I think it would be rare if the voters understood the method. If the method
were Approval, and the C>B voters just approved C, we wouldn't hesitate to
say that those voters aren't voting optimally.
> > Reasoning: If lesser evils never have lower preferences, only first preferences,
> > then A is either going to have more votes than B or he isn't. Eliminating
> > other candidates isn't going to change that.
>
> Right-- if they vote as though it were straight approval voting. I
> agree. This is why consider approval voting a better system than
> ER-IRV(whole).
I don't disagree with that. I'm only arguing that ER-IRV(whole) is much better
than FPP, IRV, ER-IRV(fractional), runoffs, etc., in avoiding the Duverger scenario.
> > I think for the C=B voters to vote B>C, they would have to believe that C
> > can't beat A, and that despite this, more voters will vote C>B than B.
>
> Well, it's true, isn't it? So all they need is an accurate poll.
By "despite this" I mean to imply that the C>B voters are clearly voting in
an unwise way.
> It might be reasonable to assume that if the B=C voters didn't have the
> ER option, some would strategically rank B first and some would
> sincerely rank C first. If half-and-half, ER-IRV is neither better nor
> worse than plain IRV.
I don't understand what you're saying here; if they don't have the ER option
then the method is equivalent to plain IRV.

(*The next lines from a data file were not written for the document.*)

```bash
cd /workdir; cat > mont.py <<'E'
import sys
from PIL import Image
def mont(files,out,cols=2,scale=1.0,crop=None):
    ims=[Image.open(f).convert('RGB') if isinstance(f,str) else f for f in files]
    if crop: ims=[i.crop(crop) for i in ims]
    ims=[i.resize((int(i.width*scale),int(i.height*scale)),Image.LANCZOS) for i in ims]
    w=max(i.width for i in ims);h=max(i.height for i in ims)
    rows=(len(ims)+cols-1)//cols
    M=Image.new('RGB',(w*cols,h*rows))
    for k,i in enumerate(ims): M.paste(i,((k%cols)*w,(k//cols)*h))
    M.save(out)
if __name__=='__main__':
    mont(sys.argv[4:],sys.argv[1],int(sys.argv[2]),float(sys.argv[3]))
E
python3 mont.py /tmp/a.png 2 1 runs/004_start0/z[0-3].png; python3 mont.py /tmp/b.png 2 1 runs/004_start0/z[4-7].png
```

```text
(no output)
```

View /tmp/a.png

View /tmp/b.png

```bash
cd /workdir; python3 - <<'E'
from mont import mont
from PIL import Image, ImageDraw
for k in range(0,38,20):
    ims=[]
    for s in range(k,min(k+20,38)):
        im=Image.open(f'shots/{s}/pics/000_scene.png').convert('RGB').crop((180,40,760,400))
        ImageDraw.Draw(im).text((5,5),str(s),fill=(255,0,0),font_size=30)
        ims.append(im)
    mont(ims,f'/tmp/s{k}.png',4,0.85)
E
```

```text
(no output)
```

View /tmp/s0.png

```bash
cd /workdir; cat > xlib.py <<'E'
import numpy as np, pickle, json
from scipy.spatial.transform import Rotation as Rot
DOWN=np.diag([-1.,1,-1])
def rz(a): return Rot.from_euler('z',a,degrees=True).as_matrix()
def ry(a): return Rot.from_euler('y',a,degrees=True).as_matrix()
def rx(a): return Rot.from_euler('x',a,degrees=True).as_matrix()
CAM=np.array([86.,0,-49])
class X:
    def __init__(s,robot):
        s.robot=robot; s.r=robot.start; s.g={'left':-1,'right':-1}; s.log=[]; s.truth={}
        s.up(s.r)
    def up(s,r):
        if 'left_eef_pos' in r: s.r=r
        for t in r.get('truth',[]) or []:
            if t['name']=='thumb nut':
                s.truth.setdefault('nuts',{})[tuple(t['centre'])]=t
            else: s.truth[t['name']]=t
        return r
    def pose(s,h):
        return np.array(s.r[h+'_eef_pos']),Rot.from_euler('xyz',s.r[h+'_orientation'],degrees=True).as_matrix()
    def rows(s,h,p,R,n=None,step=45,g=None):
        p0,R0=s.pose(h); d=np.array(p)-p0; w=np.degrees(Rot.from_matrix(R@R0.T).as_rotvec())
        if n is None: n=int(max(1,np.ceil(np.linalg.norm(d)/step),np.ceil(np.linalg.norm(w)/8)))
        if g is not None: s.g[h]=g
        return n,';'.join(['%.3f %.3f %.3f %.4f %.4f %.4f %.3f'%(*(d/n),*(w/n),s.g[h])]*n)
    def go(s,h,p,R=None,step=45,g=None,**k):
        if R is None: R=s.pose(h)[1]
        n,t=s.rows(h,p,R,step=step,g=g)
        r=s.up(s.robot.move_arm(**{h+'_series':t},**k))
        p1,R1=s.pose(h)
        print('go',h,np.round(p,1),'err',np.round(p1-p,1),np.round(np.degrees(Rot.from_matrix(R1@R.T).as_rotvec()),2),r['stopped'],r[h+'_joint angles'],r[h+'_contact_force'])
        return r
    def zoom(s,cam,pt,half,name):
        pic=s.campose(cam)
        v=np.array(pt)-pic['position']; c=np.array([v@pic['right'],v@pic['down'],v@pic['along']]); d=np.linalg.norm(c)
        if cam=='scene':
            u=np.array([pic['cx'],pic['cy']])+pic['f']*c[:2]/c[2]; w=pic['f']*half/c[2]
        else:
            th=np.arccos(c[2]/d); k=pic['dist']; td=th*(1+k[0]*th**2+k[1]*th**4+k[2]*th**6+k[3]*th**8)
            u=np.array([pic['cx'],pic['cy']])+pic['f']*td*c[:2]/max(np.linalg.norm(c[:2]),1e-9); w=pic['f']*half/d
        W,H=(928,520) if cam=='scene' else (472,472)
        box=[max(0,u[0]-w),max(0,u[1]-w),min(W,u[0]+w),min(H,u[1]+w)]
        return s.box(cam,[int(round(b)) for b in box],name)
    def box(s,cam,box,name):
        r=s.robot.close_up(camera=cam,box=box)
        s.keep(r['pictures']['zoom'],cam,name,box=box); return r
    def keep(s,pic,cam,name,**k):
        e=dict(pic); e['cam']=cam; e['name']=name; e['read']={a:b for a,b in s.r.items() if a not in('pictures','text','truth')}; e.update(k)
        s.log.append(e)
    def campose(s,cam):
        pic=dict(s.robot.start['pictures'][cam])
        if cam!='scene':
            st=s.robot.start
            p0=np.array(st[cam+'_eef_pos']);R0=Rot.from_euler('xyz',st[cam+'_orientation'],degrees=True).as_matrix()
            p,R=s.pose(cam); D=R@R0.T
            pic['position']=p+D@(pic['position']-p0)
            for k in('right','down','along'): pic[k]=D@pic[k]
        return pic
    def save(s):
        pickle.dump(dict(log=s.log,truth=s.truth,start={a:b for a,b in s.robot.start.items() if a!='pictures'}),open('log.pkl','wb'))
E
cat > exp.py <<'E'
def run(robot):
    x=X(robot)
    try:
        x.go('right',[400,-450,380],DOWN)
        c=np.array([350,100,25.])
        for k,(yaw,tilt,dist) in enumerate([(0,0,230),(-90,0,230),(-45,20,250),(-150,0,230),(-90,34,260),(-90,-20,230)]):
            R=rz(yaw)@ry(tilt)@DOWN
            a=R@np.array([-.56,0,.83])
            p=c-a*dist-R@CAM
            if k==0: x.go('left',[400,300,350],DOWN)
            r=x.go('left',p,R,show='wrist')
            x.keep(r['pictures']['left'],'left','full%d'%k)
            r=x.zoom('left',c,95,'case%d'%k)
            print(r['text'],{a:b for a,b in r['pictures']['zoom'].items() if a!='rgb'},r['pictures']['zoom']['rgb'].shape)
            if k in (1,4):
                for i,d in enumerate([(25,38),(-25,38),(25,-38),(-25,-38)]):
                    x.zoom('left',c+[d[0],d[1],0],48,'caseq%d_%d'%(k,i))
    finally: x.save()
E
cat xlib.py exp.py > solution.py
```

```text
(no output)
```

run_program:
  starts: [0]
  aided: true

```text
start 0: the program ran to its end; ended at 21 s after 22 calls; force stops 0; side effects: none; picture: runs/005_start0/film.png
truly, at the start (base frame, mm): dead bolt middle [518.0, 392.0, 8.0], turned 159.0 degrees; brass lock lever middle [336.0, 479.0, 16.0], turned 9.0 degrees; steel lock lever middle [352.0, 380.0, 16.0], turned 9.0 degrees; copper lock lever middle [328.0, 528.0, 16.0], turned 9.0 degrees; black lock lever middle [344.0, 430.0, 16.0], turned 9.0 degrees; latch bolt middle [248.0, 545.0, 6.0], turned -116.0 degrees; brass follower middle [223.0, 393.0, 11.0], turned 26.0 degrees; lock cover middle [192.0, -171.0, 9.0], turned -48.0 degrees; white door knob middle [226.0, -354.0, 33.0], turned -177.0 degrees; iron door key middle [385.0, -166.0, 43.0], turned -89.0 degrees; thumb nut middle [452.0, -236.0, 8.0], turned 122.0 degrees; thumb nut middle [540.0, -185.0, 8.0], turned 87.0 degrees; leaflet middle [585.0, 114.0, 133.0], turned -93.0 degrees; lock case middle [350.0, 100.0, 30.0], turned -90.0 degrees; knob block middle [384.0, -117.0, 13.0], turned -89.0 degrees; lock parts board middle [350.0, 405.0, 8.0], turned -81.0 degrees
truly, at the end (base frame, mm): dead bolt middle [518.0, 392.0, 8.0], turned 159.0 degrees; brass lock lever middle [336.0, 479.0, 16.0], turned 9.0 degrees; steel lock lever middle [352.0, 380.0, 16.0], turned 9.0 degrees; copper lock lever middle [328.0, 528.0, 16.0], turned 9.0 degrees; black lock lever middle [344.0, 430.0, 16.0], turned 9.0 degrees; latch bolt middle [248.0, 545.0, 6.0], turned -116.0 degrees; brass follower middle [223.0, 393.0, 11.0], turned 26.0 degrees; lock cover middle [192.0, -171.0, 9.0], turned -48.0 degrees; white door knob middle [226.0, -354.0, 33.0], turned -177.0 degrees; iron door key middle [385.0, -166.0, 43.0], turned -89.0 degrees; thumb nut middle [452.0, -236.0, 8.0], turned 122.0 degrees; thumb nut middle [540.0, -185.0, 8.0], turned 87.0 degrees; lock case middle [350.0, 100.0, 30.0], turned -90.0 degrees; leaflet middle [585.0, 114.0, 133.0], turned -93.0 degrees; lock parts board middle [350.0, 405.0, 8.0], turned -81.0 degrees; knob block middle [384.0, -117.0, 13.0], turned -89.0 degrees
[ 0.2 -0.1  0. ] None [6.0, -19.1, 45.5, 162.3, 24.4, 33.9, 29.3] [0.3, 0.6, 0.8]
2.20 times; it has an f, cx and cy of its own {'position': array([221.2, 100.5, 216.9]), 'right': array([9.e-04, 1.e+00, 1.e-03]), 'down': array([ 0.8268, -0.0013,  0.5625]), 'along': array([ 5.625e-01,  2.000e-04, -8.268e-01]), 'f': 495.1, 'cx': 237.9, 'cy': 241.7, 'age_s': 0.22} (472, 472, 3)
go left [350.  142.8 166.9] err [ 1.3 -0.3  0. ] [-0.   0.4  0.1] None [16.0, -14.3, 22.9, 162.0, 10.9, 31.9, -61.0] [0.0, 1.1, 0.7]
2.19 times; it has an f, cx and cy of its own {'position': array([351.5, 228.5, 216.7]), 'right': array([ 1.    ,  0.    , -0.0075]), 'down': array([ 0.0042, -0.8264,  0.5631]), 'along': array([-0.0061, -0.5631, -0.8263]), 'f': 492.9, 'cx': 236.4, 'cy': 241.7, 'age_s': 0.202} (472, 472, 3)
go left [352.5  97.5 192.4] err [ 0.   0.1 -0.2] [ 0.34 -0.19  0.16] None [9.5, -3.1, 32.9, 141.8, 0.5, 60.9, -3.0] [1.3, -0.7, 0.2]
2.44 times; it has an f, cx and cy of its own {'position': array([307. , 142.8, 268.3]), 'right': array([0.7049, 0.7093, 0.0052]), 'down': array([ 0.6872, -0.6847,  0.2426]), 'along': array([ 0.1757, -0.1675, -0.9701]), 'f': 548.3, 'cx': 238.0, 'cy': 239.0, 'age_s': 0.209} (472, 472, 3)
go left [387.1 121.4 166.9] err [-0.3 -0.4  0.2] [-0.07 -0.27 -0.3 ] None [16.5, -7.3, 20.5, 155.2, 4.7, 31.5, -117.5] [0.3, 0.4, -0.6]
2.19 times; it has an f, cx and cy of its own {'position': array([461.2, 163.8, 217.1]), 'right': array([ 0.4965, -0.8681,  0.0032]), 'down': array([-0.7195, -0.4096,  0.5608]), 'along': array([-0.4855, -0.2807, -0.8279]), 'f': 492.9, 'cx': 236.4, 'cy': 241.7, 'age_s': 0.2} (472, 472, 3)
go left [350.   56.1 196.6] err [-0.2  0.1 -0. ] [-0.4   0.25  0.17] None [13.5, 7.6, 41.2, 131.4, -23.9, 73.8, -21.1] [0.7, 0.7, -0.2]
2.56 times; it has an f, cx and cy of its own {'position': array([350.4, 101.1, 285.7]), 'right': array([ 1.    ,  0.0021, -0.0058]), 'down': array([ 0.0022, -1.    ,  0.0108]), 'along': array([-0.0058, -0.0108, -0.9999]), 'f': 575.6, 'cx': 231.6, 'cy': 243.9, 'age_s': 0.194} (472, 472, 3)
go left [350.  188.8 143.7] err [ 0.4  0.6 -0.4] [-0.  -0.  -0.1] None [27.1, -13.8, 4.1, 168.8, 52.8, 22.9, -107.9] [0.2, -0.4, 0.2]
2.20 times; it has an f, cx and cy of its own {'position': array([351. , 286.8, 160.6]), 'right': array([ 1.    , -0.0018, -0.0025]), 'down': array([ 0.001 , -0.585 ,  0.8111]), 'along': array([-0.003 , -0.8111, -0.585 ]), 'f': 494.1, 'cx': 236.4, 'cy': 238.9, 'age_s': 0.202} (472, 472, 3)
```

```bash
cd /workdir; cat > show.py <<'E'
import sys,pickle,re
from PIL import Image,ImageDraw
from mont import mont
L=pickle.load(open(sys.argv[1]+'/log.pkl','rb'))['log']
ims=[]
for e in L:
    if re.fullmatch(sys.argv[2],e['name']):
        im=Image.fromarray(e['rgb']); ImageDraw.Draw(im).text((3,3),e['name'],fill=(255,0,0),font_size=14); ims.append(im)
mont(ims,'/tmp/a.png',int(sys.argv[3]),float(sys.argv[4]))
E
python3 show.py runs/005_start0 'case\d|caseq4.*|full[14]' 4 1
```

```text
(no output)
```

I definitely don't agree that voters would *typically* have good reason to
place their compromise in sole first place. If your favorite is capable
of getting more first-place votes than your compromise, I doubt it could be
so clear that your favorite isn't a front-runner after all. It could be
that the strategic order reversal is what spoils the election, and this wouldn't
even require other voters' help.
> On the other hand, the fact that they voted B=C might indicate that they
> were inclined to vote strategically anyway. It's clear that these two
> voters would have been better off voting B>C, so maybe they would have
> voted that way.
Maybe, but in my view that would involve insincerity whereas compression
wouldn't.
> With approval voting, it might be reasonable to assume that some of the
> C>B>A voters would have voted C=B (with the remainder bullet voting for
> C). If two of these voted C=B in the example above, the outcome would
> have changed.
In my view, with ER-IRV(whole), it might be reasonable to assume that a
C>B>A voter would vote C=B. That they didn't, makes as much sense to me
as bullet voting for a dark horse in Approval.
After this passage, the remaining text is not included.